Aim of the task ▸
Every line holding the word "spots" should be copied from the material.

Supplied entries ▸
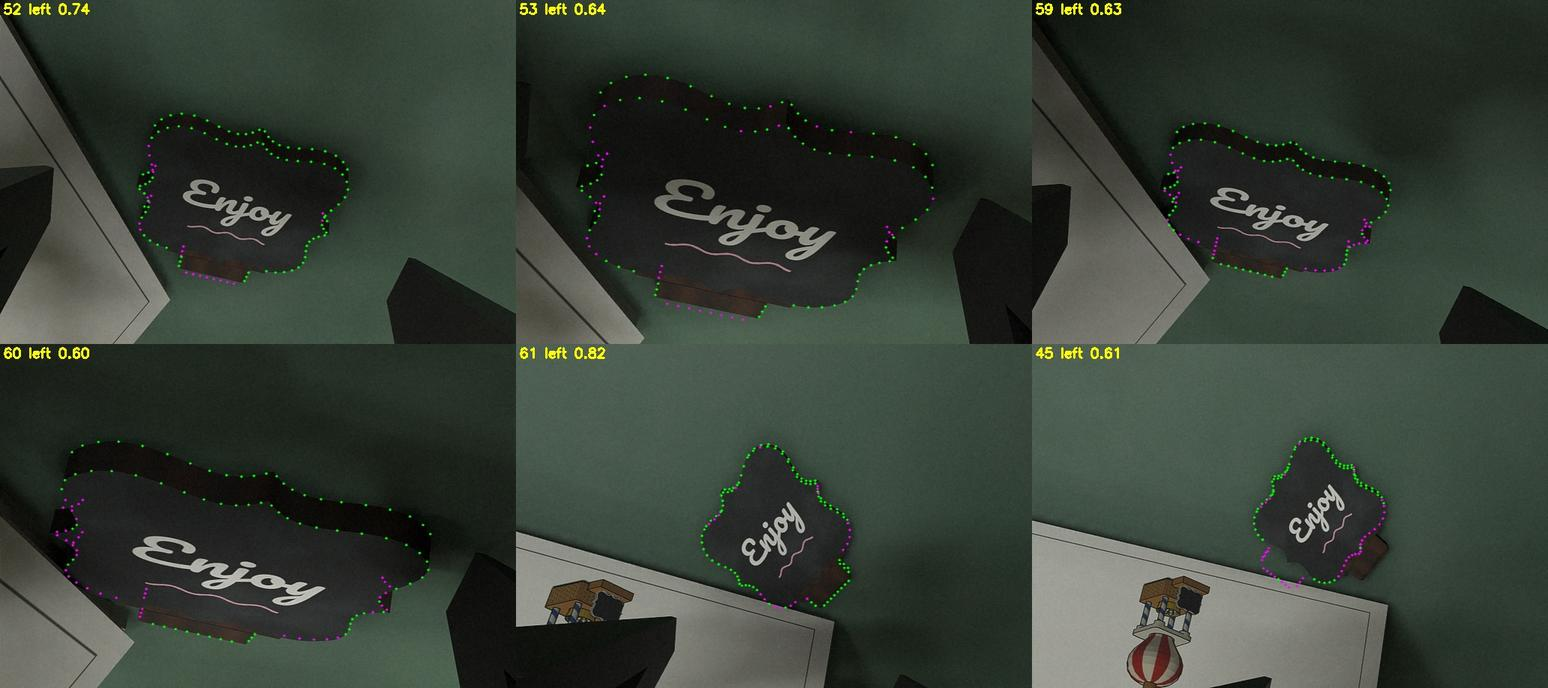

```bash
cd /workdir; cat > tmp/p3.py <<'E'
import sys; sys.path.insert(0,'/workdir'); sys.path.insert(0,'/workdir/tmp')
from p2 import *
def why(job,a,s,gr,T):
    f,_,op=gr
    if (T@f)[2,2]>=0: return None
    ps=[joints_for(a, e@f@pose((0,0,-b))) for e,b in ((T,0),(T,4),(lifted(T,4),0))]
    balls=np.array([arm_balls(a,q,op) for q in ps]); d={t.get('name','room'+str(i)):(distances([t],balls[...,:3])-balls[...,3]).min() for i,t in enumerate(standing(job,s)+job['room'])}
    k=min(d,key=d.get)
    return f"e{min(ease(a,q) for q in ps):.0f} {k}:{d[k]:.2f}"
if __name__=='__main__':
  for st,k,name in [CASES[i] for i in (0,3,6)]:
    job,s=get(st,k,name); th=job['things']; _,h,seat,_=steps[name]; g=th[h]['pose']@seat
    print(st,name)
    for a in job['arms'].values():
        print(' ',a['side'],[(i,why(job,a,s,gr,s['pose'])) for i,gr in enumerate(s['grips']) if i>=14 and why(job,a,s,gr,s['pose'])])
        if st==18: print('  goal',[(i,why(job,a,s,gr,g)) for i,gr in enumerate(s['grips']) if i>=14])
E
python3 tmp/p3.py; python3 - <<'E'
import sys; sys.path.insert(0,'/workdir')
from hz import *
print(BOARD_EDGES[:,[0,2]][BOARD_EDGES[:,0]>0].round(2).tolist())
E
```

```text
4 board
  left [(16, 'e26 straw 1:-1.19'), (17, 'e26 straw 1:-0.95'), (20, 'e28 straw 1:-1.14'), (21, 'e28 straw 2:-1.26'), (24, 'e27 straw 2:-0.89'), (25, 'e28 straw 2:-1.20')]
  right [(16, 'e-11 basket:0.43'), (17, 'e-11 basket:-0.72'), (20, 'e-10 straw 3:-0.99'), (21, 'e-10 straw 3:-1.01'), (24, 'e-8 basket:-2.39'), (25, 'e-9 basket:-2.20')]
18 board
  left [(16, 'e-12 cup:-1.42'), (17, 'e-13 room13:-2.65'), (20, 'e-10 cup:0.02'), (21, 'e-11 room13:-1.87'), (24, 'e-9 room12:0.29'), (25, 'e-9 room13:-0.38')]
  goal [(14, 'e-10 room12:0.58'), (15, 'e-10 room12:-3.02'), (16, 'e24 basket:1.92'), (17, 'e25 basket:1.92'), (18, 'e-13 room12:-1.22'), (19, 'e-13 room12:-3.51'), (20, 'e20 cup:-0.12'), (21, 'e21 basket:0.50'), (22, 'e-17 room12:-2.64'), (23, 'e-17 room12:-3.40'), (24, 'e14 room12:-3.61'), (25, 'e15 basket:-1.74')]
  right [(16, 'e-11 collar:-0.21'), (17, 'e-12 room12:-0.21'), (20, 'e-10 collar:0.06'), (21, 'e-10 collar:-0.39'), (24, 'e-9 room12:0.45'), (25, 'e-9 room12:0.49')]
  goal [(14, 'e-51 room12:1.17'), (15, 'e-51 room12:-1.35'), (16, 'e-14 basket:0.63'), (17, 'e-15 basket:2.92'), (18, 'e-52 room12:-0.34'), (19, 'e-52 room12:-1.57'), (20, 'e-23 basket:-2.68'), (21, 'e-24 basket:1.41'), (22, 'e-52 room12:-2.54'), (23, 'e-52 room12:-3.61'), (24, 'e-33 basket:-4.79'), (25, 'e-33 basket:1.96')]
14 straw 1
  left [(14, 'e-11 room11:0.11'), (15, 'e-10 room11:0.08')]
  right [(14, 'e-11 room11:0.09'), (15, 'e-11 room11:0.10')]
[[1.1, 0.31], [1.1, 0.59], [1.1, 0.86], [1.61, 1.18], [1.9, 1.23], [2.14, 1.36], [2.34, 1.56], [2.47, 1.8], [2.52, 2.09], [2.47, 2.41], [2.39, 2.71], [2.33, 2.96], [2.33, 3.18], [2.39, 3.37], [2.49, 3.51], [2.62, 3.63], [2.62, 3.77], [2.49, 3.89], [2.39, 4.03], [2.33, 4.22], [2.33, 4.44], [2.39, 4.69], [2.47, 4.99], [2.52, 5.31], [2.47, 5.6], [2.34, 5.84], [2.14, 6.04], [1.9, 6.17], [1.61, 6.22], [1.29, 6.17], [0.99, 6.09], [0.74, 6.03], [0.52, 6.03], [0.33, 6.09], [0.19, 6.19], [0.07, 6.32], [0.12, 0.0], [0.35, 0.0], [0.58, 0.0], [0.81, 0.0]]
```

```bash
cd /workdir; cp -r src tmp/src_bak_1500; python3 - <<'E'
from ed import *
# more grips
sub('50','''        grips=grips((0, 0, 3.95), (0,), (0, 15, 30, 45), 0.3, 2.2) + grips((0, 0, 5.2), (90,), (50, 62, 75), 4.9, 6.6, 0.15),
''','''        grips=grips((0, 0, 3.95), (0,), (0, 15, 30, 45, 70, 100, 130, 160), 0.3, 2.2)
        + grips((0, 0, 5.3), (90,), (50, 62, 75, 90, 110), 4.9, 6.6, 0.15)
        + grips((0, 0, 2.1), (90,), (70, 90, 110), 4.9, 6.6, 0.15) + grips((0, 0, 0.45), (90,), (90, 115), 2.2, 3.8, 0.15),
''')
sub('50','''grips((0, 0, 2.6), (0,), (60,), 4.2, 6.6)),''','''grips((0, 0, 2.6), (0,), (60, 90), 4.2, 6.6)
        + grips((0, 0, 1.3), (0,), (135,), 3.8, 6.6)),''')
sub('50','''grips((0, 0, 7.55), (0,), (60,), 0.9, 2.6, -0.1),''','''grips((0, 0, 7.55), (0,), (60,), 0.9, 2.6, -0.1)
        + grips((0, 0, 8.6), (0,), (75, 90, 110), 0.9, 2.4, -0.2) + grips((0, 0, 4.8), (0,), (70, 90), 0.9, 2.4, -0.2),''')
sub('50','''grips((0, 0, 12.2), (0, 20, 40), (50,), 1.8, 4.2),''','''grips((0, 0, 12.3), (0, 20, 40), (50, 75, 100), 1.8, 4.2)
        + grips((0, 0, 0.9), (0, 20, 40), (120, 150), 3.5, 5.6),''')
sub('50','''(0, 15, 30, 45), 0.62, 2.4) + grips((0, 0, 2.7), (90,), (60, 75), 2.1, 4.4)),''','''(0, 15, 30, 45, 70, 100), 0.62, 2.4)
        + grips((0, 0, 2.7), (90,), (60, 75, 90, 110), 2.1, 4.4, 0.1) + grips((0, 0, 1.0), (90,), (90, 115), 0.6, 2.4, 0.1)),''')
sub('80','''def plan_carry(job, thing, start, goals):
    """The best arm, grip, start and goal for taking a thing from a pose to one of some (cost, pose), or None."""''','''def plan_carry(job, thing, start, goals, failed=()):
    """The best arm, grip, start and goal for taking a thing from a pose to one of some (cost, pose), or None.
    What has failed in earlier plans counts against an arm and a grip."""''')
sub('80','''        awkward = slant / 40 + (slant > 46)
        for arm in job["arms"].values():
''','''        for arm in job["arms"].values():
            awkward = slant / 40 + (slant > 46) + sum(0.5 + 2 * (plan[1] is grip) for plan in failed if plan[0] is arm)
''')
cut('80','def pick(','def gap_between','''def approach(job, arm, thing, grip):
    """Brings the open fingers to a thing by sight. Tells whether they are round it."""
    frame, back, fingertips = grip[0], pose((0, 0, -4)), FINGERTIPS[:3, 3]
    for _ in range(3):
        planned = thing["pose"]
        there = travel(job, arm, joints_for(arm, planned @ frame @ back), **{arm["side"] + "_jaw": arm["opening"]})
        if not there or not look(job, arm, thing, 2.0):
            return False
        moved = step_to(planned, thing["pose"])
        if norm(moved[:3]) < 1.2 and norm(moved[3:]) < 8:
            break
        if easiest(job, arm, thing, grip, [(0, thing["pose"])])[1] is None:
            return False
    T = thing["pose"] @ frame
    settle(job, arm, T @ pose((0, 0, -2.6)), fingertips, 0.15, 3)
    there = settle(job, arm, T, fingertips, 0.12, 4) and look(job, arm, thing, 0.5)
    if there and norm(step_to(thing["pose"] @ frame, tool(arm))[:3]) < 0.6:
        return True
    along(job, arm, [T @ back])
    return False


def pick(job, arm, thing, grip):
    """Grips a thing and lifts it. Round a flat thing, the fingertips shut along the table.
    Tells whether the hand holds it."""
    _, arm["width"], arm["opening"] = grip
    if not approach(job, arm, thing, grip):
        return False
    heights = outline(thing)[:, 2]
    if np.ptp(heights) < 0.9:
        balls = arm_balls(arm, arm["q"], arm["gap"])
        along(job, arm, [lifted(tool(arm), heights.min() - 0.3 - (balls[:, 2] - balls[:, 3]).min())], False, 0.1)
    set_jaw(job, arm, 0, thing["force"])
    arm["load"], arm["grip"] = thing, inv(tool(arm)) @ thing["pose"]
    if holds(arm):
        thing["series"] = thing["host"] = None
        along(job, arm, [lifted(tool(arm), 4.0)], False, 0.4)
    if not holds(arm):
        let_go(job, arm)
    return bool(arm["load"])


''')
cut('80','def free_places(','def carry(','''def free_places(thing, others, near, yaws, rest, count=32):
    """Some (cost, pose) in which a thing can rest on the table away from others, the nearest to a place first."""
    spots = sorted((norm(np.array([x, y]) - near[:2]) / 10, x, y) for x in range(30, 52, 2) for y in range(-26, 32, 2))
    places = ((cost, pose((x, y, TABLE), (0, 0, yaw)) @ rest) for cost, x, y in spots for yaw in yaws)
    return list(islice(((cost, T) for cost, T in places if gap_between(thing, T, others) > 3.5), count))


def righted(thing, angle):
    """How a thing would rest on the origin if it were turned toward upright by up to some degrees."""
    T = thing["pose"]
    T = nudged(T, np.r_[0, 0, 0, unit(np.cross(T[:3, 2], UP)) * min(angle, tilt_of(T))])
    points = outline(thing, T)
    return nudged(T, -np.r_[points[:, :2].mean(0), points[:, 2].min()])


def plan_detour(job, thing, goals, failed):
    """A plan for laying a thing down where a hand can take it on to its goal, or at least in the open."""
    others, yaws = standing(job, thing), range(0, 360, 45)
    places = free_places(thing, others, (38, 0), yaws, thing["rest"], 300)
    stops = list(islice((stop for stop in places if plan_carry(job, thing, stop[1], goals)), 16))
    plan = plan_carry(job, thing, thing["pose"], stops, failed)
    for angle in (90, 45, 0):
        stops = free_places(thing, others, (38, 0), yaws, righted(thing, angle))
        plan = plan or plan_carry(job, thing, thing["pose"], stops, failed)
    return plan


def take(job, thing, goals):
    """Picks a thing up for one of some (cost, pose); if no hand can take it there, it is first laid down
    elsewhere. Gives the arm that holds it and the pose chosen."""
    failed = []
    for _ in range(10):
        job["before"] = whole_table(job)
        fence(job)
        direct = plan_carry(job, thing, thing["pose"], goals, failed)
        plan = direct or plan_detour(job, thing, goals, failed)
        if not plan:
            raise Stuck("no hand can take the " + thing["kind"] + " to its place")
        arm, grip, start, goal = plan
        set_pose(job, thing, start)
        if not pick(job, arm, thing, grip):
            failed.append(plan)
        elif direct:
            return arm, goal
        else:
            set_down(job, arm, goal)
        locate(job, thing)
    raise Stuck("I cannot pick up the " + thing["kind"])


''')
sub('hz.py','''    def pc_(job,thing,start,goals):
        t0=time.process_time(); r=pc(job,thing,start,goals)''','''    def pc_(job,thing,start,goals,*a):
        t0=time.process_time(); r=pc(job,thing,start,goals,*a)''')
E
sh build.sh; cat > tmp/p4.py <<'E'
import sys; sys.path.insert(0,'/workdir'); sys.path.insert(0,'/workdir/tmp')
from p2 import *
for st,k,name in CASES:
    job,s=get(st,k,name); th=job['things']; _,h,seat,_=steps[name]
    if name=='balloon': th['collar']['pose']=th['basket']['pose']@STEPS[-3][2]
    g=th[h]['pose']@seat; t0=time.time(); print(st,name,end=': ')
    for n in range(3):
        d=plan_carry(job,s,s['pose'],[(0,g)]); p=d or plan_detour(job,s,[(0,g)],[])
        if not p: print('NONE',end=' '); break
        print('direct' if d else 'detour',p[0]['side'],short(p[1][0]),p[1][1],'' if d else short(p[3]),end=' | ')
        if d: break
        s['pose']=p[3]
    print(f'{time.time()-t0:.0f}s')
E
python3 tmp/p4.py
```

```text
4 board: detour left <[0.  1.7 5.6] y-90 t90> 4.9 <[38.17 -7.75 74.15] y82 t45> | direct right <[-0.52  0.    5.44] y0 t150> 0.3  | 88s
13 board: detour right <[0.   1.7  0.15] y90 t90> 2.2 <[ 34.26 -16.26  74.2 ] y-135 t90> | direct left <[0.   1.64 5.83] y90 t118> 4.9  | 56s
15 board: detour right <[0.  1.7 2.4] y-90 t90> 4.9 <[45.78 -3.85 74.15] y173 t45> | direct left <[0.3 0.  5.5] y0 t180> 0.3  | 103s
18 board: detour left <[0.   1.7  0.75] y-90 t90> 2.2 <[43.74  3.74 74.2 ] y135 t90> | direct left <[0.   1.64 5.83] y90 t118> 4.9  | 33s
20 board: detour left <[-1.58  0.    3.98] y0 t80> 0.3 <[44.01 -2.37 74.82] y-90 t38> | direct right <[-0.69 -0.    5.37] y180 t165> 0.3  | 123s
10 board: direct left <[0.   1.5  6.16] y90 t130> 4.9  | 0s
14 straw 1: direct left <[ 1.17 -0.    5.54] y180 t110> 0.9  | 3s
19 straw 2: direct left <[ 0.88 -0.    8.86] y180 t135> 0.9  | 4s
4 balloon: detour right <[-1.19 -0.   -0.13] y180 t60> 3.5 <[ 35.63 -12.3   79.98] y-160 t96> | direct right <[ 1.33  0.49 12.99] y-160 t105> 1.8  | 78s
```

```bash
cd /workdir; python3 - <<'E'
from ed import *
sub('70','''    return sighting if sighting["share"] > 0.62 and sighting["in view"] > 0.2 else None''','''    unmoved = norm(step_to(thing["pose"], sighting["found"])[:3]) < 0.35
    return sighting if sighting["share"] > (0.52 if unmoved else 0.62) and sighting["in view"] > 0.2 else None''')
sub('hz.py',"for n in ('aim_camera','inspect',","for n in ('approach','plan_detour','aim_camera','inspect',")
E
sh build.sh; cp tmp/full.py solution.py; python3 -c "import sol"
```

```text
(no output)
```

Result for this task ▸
    spots = sorted((norm(np.array([x, y]) - near[:2]) / 10, x, y) for x in range(30, 52, 2) for y in range(-26, 32, 2))
    places = ((cost, pose((x, y, TABLE), (0, 0, yaw)) @ rest) for cost, x, y in spots for yaw in yaws)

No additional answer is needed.